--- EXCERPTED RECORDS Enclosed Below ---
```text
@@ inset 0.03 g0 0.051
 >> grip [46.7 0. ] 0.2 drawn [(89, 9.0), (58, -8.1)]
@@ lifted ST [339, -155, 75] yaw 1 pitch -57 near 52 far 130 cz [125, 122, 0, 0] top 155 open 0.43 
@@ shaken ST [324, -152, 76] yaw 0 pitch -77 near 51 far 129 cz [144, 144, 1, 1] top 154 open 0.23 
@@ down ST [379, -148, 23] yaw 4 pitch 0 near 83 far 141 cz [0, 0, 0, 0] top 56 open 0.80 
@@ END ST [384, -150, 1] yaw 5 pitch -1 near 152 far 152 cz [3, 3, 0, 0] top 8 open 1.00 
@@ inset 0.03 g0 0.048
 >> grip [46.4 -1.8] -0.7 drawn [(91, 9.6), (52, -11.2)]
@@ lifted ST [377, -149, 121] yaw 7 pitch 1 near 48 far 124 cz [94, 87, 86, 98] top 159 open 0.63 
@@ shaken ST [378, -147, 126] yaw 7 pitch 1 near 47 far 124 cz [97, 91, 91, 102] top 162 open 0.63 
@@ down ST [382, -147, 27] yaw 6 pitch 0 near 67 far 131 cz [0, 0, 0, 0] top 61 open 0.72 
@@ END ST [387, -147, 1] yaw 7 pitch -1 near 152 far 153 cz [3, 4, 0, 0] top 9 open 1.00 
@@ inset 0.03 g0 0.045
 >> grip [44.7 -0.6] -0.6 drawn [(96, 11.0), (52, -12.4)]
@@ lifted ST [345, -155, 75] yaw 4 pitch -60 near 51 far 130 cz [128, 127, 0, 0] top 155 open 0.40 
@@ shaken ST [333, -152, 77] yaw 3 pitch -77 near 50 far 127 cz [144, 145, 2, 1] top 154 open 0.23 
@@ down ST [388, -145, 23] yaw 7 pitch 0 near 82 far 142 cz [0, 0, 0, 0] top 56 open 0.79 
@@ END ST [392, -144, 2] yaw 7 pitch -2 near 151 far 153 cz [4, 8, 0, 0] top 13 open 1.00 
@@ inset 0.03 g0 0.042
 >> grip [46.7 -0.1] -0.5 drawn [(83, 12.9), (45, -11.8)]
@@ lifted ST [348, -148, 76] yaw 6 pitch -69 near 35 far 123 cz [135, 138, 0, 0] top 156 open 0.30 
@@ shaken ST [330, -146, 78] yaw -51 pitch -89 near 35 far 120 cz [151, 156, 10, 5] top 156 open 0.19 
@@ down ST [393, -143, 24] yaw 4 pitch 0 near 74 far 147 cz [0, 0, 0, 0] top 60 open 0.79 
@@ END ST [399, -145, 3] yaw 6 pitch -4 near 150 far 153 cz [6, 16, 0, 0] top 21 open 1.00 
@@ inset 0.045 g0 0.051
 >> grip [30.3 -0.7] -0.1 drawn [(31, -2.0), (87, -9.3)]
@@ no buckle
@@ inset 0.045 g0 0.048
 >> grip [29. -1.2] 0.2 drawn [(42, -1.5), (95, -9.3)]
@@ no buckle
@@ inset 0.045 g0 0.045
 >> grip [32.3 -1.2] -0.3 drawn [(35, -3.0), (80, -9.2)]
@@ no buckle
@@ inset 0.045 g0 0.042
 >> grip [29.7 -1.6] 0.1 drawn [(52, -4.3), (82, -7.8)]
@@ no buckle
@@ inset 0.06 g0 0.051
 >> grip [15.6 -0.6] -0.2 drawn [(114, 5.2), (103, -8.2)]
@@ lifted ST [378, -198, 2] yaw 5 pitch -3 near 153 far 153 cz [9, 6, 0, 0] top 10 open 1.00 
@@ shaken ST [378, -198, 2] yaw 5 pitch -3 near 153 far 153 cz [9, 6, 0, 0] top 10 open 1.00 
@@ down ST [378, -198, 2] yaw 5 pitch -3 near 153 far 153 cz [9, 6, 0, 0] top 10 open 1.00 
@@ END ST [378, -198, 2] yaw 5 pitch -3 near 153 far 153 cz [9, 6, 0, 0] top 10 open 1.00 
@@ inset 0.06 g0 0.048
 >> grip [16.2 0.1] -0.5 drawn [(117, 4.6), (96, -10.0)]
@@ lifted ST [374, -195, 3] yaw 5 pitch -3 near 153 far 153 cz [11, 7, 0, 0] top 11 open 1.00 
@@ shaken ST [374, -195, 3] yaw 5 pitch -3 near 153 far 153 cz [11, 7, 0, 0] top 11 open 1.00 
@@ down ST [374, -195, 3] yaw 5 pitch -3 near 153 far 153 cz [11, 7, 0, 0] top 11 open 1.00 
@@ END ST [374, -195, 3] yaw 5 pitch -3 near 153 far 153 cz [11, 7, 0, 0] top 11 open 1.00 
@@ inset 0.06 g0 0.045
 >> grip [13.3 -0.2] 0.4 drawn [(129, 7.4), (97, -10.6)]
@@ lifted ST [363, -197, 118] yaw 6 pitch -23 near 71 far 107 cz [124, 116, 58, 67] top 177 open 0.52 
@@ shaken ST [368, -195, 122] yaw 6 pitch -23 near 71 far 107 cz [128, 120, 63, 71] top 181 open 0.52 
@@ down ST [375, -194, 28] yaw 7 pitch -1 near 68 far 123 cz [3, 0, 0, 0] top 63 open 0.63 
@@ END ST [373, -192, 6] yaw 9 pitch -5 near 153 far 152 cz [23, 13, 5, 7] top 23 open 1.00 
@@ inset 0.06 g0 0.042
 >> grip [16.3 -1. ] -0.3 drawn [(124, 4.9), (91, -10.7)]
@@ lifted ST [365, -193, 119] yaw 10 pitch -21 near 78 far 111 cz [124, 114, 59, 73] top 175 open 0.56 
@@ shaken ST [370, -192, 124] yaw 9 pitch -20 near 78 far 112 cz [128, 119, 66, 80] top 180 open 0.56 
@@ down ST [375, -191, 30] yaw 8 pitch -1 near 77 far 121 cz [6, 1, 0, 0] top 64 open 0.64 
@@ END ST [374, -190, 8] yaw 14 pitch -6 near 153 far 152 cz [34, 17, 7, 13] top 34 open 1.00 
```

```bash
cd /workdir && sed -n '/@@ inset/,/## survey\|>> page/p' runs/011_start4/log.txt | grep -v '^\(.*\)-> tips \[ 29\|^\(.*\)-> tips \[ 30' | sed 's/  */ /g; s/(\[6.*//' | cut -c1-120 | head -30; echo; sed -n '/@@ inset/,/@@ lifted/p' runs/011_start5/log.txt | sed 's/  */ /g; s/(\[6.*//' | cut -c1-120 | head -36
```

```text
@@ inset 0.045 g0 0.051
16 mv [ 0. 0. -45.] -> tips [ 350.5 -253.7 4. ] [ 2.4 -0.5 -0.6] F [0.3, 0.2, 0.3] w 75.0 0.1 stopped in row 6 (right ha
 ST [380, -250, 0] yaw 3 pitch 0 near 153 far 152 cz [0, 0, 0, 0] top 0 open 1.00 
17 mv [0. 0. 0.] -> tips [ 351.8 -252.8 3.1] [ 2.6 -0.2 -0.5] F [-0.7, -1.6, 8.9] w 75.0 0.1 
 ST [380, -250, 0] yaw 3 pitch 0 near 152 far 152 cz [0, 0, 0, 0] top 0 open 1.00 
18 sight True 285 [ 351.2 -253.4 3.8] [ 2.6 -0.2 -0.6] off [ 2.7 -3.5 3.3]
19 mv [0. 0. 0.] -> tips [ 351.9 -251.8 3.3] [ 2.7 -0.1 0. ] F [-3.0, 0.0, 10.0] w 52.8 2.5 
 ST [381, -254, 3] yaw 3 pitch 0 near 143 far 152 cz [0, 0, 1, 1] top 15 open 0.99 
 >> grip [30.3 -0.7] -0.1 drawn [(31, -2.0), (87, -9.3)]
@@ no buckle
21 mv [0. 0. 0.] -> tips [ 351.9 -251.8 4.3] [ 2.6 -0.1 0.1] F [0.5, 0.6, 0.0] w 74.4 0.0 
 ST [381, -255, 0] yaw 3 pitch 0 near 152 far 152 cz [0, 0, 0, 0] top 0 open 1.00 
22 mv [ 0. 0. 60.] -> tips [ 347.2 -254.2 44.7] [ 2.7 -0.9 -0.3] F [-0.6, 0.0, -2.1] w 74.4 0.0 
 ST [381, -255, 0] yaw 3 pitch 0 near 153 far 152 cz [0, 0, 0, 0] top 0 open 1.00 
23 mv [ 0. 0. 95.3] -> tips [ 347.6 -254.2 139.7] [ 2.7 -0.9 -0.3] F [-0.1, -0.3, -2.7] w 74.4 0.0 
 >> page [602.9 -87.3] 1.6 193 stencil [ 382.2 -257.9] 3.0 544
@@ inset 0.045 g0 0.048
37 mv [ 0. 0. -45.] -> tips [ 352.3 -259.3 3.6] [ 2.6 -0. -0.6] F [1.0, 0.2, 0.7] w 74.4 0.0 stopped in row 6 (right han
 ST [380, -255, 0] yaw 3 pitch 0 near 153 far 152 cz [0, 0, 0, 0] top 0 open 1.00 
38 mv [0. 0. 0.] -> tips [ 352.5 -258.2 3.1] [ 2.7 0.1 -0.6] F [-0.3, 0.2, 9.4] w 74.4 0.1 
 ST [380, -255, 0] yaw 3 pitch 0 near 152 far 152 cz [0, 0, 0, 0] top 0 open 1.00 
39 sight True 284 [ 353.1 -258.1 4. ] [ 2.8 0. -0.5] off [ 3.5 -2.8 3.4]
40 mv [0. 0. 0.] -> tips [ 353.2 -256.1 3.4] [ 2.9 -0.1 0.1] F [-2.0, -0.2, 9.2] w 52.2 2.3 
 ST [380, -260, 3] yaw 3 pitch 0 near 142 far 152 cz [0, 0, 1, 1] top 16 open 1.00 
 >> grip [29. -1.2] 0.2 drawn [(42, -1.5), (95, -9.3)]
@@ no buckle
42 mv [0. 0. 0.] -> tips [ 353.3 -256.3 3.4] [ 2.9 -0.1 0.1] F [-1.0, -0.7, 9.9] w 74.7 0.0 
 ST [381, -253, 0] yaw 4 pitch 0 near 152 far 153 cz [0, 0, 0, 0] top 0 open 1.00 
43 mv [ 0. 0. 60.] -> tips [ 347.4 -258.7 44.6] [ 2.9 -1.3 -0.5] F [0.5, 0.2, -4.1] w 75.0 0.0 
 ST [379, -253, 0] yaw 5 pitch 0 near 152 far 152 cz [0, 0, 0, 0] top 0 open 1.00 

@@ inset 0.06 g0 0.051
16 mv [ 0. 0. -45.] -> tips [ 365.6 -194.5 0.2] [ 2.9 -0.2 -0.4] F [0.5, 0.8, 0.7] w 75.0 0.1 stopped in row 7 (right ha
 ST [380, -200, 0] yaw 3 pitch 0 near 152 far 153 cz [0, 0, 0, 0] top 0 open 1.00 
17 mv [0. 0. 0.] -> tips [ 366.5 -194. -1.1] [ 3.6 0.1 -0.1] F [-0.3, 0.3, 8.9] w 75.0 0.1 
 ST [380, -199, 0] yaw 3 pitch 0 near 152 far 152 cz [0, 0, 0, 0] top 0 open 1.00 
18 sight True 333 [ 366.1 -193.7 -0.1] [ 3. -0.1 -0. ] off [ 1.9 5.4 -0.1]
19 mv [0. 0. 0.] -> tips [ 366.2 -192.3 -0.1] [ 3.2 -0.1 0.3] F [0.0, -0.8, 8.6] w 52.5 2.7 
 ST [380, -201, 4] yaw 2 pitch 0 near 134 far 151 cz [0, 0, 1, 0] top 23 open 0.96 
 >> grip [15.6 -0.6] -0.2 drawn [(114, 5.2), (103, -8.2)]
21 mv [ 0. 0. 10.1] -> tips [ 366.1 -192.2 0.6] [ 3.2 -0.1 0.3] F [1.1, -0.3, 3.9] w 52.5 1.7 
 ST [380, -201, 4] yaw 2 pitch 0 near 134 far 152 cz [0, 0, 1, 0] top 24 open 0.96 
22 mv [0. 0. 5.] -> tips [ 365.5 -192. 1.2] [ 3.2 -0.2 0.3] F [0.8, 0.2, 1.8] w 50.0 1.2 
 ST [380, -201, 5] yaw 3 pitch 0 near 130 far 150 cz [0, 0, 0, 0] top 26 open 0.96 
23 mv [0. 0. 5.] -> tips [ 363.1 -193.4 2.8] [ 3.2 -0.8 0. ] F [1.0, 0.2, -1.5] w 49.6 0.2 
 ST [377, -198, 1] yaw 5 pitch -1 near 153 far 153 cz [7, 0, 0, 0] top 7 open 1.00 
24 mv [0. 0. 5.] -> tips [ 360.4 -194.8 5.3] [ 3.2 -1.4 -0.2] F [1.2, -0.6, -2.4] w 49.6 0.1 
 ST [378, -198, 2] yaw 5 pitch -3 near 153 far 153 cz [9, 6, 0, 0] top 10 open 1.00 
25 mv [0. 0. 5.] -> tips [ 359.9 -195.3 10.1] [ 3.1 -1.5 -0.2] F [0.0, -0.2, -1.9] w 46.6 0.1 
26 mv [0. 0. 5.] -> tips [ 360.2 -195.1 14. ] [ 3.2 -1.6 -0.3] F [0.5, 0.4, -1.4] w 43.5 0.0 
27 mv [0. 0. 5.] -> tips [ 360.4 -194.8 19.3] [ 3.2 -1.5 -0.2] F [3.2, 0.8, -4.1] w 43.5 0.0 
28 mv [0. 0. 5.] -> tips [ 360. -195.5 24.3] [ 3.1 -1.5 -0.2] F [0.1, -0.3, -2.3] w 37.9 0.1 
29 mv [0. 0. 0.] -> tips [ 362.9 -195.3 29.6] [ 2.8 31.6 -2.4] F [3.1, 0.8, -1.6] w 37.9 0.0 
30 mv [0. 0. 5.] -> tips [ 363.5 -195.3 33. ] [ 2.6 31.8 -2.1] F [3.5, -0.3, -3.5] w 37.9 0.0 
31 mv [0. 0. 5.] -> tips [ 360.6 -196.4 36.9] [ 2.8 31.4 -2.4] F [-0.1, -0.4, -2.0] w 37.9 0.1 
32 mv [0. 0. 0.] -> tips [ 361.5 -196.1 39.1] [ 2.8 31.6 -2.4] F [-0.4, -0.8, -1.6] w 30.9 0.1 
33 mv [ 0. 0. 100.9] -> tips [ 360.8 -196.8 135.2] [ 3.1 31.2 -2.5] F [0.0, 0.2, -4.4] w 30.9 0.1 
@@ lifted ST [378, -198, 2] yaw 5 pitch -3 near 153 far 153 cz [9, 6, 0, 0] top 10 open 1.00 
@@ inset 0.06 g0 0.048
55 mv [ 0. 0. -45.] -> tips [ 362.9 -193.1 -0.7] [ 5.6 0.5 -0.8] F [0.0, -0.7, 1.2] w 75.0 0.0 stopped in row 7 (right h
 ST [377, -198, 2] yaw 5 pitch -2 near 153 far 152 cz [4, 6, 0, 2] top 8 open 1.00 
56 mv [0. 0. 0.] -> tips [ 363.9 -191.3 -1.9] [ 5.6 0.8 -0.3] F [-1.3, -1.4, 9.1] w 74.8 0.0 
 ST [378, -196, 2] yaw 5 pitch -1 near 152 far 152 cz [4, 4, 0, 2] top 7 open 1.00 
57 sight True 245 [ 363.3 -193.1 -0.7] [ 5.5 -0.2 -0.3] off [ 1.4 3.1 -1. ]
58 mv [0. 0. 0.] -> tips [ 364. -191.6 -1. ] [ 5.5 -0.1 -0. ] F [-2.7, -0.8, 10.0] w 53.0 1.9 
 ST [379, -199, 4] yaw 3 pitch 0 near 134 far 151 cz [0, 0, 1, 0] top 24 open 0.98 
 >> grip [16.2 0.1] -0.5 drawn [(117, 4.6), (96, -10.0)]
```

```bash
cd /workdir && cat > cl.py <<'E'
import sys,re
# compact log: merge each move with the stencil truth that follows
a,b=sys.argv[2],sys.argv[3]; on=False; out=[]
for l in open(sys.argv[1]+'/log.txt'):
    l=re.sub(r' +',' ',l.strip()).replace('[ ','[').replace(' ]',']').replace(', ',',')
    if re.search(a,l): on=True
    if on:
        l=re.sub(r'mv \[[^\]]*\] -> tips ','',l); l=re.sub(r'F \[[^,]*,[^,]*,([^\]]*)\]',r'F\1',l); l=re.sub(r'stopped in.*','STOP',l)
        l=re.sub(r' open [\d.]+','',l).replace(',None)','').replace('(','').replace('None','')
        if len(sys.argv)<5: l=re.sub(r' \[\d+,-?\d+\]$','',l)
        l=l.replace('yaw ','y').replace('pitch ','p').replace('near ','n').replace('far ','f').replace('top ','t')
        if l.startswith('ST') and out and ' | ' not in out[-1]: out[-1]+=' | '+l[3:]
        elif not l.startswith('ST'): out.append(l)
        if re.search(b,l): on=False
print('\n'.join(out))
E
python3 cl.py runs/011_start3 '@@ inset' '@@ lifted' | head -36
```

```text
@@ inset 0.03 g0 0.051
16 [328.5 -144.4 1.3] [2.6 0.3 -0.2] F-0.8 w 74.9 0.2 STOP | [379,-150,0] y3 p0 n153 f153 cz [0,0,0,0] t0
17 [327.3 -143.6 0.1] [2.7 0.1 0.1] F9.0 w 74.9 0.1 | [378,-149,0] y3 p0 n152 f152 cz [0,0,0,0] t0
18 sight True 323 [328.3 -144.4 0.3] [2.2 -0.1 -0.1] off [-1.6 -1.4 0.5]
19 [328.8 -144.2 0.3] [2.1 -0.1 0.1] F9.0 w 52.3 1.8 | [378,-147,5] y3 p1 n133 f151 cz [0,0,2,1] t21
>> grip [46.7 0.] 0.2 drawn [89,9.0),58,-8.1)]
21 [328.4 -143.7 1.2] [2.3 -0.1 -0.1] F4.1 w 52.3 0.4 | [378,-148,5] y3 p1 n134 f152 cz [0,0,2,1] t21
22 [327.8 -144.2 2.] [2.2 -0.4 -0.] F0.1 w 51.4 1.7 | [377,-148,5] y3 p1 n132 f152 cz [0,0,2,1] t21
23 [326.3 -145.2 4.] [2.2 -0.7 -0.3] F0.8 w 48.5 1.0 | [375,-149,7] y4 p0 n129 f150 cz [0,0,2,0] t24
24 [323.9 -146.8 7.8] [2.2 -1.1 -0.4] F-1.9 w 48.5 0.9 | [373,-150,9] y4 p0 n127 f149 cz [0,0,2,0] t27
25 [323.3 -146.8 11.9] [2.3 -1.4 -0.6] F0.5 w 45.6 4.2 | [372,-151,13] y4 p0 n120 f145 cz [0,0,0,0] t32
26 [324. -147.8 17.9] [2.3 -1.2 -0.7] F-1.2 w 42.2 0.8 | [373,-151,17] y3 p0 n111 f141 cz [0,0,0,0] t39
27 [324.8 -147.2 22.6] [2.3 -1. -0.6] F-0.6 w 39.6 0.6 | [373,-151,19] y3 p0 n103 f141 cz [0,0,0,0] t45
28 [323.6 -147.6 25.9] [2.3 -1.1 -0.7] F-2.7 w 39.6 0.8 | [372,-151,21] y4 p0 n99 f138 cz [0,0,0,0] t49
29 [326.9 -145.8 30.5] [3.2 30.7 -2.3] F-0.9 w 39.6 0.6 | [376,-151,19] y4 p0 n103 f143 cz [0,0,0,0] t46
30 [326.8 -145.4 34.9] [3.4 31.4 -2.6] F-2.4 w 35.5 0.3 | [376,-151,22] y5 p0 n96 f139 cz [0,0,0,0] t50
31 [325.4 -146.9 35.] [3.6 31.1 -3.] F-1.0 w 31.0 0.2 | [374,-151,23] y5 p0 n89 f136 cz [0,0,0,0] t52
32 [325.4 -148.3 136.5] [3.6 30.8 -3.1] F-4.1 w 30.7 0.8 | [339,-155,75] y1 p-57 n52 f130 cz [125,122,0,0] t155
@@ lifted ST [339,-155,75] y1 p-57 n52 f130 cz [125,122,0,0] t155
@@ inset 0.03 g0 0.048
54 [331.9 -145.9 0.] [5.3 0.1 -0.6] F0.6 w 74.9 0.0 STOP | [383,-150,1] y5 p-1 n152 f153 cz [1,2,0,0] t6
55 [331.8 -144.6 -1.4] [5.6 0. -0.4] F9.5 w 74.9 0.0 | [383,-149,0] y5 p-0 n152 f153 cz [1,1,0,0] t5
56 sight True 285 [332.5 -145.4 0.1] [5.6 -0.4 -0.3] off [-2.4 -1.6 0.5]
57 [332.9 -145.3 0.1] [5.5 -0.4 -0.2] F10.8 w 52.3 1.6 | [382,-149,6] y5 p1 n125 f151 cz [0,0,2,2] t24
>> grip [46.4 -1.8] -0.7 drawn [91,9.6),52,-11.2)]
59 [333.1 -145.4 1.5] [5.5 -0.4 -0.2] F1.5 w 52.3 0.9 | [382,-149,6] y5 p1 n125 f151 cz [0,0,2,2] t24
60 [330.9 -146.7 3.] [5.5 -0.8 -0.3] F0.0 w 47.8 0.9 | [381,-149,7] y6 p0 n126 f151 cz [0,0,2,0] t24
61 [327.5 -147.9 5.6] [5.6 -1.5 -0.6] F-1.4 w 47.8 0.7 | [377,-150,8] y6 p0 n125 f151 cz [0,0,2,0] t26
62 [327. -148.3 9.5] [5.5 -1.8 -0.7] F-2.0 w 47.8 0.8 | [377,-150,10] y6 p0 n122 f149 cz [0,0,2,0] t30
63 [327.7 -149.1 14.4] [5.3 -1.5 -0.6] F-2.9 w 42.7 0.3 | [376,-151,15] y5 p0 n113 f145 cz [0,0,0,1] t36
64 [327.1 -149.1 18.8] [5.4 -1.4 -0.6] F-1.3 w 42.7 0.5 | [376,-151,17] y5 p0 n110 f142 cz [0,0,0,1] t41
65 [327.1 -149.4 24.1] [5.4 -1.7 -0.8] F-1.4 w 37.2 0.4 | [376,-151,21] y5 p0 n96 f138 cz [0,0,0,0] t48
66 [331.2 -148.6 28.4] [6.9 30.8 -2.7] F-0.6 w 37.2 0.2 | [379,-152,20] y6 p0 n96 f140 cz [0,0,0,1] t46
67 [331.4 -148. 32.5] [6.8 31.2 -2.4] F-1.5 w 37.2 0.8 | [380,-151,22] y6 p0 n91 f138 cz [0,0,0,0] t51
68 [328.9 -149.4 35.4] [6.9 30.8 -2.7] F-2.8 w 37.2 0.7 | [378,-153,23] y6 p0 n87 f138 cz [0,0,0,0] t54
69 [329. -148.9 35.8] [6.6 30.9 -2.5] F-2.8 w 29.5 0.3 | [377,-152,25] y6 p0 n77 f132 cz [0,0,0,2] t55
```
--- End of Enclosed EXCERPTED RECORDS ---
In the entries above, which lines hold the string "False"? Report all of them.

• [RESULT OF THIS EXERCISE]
a,b=sys.argv[2],sys.argv[3]; on=False; out=[]
        if re.search(b,l): on=False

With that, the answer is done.